Clinical Report: Initial Investigation of Entropy-Weighted Hybrid Pooling in CNNs
Overview
This study introduces an adaptive entropy-weighted hybrid pooling method for CNNs in breast cancer detection using ultrasound imaging. Results from the 3-block CNN indicate an accuracy of 93.98% ± 1.72% and an AUC of 0.9870, while the 4-block CNN achieved an accuracy of 92.90%.
Background
Breast cancer is a leading cause of cancer-related mortality. Ultrasound imaging is a valuable tool for screening due to its non-invasive nature, but it faces challenges such as speckle noise and low contrast. Advances in deep learning, particularly CNNs, offer potential solutions to enhance diagnostic accuracy in ultrasound imaging.
Data Highlights
CNN Architecture
Pooling Method
Accuracy (%)
AUC
3-block
Hybrid
93.98 ± 1.72
0.9870
3-block
Max
92.72 ± 0.85
0.9815
4-block
Hybrid
92.90
N/A
4-block
Max
94.79
N/A
Key Findings
In the 3-block CNN, hybrid pooling achieved an accuracy of 93.98% ± 1.72%, exceeding max pooling at 92.72% ± 0.85%.
In the 4-block CNN, hybrid pooling achieved an accuracy of 92.90%, remaining competitive with max pooling at 94.79%.
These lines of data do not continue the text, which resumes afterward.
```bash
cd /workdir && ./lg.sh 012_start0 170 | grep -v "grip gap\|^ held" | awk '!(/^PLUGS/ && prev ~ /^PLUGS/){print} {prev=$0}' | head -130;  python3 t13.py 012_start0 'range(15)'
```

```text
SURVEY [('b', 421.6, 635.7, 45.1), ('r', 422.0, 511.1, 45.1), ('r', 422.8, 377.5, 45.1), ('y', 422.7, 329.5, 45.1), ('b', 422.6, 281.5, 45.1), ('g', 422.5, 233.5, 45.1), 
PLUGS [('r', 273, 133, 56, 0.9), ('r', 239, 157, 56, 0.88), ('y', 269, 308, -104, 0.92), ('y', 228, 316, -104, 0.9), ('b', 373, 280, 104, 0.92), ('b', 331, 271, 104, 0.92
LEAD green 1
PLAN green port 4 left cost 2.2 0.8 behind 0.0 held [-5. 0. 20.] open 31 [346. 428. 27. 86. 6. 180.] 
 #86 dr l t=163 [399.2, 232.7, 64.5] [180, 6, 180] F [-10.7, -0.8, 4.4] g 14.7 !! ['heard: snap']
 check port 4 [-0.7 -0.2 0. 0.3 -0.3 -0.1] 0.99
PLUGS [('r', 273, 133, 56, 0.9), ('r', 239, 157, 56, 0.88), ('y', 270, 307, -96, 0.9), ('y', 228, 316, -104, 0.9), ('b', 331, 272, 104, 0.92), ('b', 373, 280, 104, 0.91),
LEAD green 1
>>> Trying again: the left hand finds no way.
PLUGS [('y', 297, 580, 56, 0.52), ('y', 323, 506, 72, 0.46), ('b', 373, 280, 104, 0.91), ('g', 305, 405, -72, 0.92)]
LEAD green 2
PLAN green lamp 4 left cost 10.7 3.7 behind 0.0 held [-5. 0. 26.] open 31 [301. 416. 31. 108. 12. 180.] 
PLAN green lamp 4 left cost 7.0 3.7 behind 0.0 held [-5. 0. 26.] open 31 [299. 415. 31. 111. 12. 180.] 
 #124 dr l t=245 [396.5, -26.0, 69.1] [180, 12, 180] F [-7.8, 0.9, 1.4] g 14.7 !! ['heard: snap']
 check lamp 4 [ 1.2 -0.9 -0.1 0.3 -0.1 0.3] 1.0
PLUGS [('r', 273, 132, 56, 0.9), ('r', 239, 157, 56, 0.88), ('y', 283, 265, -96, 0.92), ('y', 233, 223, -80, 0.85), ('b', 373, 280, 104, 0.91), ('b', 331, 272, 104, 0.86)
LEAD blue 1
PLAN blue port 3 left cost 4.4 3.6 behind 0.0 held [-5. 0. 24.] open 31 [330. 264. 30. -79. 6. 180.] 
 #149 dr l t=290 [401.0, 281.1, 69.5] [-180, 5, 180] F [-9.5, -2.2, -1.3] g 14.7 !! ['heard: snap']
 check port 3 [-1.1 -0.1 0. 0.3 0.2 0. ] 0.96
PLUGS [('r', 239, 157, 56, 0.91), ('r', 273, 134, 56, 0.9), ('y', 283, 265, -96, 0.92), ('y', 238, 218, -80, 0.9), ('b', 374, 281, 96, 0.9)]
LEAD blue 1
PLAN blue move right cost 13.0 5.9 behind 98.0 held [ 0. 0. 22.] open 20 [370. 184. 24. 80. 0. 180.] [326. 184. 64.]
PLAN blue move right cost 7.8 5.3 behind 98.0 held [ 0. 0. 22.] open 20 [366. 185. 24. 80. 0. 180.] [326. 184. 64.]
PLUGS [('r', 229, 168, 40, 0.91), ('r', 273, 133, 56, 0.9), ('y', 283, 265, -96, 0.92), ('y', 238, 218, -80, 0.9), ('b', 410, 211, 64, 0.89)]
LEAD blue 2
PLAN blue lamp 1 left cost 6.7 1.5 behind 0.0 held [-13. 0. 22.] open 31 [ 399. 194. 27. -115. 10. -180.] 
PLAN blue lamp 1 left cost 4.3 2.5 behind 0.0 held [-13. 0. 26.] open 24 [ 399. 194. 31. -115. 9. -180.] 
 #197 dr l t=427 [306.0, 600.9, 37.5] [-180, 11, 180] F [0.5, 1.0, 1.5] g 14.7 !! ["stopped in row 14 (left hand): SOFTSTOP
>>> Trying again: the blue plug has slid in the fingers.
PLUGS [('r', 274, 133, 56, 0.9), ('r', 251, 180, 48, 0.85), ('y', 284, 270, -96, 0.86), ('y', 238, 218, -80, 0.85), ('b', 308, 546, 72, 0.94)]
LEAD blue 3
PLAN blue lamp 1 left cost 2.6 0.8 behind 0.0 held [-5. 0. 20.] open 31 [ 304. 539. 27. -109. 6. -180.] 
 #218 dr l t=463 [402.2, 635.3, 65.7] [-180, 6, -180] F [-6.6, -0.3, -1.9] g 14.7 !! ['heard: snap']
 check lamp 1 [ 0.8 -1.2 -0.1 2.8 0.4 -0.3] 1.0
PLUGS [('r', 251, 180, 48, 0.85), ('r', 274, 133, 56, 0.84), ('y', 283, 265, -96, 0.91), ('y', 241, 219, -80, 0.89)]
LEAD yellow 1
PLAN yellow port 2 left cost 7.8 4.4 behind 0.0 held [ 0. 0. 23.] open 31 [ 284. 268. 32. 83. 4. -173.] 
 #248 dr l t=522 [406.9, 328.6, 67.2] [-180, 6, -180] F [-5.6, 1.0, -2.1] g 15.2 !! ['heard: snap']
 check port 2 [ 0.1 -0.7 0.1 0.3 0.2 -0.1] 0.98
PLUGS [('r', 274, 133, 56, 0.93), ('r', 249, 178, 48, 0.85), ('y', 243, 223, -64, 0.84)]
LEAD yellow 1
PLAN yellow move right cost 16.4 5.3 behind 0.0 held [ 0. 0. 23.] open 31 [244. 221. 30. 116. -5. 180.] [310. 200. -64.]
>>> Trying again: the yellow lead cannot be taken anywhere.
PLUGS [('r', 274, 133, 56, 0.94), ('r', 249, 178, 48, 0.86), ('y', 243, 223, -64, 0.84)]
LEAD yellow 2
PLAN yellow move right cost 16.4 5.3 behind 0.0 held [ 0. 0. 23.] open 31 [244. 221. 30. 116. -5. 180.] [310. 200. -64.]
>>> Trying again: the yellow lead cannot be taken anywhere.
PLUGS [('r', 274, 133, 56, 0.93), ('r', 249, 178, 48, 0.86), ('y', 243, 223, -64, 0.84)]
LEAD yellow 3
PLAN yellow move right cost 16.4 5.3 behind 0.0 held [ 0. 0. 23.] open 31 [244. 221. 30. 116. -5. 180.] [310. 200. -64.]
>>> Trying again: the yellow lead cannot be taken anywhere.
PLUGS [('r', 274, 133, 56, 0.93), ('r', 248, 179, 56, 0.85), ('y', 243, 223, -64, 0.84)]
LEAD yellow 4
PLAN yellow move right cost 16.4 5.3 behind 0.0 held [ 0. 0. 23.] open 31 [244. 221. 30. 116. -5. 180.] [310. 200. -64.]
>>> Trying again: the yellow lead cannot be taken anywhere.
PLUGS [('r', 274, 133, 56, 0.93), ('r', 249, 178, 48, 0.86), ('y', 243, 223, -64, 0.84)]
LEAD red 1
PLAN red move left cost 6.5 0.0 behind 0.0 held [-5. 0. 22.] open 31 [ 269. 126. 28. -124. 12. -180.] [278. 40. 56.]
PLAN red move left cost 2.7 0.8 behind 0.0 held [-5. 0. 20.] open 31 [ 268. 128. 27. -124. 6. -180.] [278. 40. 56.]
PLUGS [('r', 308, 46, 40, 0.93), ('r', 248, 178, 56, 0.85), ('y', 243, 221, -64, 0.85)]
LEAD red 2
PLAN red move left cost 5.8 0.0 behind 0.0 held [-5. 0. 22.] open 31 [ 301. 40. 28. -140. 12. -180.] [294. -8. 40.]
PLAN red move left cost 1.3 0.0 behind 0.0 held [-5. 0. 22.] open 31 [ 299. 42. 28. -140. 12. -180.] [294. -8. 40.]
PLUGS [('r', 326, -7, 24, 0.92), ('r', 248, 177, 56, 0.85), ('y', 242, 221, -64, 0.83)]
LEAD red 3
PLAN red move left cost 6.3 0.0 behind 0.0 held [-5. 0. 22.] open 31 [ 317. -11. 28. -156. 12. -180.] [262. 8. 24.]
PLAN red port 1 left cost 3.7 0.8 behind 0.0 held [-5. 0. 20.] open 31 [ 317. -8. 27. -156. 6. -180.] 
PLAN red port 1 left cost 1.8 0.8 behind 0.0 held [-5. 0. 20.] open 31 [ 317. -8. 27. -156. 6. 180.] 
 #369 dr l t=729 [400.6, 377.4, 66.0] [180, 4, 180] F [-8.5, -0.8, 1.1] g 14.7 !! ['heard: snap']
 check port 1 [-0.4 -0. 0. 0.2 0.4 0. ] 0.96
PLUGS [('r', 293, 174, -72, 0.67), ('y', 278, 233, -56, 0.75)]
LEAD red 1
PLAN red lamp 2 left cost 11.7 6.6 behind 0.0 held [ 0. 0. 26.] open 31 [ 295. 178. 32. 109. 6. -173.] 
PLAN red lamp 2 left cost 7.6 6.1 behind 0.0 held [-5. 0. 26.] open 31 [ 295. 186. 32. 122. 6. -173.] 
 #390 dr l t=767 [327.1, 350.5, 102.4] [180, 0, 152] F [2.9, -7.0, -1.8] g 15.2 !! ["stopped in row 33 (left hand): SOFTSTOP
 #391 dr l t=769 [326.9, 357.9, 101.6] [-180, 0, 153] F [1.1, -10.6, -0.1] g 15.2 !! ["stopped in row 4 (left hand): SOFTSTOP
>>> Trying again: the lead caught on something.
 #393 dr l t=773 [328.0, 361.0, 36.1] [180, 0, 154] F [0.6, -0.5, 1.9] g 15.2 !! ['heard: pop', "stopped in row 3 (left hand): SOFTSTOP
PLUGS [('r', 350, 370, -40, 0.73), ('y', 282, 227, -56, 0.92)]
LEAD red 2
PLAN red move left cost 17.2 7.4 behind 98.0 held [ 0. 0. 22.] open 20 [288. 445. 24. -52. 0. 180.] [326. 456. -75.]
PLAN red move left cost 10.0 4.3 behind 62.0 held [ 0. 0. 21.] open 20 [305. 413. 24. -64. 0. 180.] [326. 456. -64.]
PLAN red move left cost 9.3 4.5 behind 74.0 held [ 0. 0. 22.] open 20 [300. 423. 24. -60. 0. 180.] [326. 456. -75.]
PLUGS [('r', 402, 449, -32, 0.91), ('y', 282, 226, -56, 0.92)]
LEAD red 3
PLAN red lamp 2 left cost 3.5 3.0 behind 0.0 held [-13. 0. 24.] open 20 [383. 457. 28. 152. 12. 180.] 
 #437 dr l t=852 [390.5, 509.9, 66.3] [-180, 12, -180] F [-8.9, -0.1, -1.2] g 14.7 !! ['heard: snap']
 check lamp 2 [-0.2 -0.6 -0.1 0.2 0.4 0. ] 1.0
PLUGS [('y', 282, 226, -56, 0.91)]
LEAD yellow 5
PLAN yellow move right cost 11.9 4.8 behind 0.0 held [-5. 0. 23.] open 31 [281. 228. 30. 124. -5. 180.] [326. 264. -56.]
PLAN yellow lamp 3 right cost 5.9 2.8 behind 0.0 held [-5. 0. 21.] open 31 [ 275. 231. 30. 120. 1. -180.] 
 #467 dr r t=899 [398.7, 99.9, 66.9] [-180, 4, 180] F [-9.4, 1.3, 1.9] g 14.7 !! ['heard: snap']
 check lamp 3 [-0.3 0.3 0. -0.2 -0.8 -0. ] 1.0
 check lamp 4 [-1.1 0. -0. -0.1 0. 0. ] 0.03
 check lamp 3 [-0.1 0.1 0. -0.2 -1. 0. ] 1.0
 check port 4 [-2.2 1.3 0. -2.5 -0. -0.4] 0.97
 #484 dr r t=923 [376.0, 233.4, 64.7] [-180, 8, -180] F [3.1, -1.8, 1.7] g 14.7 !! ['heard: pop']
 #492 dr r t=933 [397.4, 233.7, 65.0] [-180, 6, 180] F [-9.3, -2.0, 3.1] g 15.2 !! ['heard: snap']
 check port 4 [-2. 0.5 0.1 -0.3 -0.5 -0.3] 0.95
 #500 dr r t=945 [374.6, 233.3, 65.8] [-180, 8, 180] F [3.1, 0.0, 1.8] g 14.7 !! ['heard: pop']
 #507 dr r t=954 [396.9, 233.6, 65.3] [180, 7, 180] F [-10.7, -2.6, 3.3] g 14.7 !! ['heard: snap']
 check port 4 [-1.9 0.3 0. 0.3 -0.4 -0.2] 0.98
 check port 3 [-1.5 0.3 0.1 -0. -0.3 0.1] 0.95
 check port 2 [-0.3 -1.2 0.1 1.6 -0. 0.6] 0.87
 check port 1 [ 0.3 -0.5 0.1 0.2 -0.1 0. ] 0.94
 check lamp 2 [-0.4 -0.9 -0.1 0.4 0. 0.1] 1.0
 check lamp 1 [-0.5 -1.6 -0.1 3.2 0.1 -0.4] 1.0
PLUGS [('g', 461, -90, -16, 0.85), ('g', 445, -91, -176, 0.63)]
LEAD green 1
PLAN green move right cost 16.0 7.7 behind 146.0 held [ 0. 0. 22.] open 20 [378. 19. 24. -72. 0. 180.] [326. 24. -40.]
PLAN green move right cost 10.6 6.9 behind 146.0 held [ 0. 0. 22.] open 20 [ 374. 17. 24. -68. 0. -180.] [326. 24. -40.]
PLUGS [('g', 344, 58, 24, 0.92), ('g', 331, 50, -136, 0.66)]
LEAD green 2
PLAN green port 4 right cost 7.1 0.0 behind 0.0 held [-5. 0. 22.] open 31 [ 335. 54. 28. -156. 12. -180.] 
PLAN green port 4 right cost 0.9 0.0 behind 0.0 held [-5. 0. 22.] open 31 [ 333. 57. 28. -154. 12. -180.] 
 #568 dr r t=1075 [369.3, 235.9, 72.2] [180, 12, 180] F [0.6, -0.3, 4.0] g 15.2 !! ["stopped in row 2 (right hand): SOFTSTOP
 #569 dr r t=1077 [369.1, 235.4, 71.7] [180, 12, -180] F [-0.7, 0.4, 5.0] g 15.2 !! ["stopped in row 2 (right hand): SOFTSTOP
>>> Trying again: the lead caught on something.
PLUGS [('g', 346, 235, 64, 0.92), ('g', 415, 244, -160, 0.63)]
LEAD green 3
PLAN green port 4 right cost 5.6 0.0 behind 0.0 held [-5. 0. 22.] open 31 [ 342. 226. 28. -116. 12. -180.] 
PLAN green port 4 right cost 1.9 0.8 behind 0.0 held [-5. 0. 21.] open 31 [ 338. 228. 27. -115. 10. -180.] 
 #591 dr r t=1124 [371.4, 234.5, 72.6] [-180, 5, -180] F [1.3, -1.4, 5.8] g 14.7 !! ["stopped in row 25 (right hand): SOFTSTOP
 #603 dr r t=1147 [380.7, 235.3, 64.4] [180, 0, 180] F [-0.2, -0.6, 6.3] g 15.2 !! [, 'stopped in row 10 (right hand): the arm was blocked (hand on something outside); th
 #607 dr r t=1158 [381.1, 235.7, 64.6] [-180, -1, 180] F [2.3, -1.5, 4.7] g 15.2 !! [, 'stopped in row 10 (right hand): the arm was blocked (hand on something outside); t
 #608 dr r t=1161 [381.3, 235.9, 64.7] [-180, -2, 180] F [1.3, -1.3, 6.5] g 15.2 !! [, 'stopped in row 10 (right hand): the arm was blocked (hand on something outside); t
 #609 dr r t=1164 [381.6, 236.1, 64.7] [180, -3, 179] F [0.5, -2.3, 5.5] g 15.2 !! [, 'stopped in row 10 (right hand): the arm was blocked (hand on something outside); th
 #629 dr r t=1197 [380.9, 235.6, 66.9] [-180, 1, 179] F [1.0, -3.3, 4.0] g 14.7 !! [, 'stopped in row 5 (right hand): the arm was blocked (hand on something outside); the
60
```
Deeper CNN architectures improved accuracy and noise robustness but required careful regularization.
The proposed method adapts pooling based on local image complexity using Shannon entropy.
Hybrid pooling addresses the limitations of conventional max and average pooling methods.
Clinical Implications
Further validation and clinical integration of the adaptive hybrid pooling approach are necessary to assess its effectiveness in real-world settings.
Conclusion
The study presents an adaptive pooling technique that shows potential for ultrasound breast cancer diagnosis. Future research should focus on validating these findings.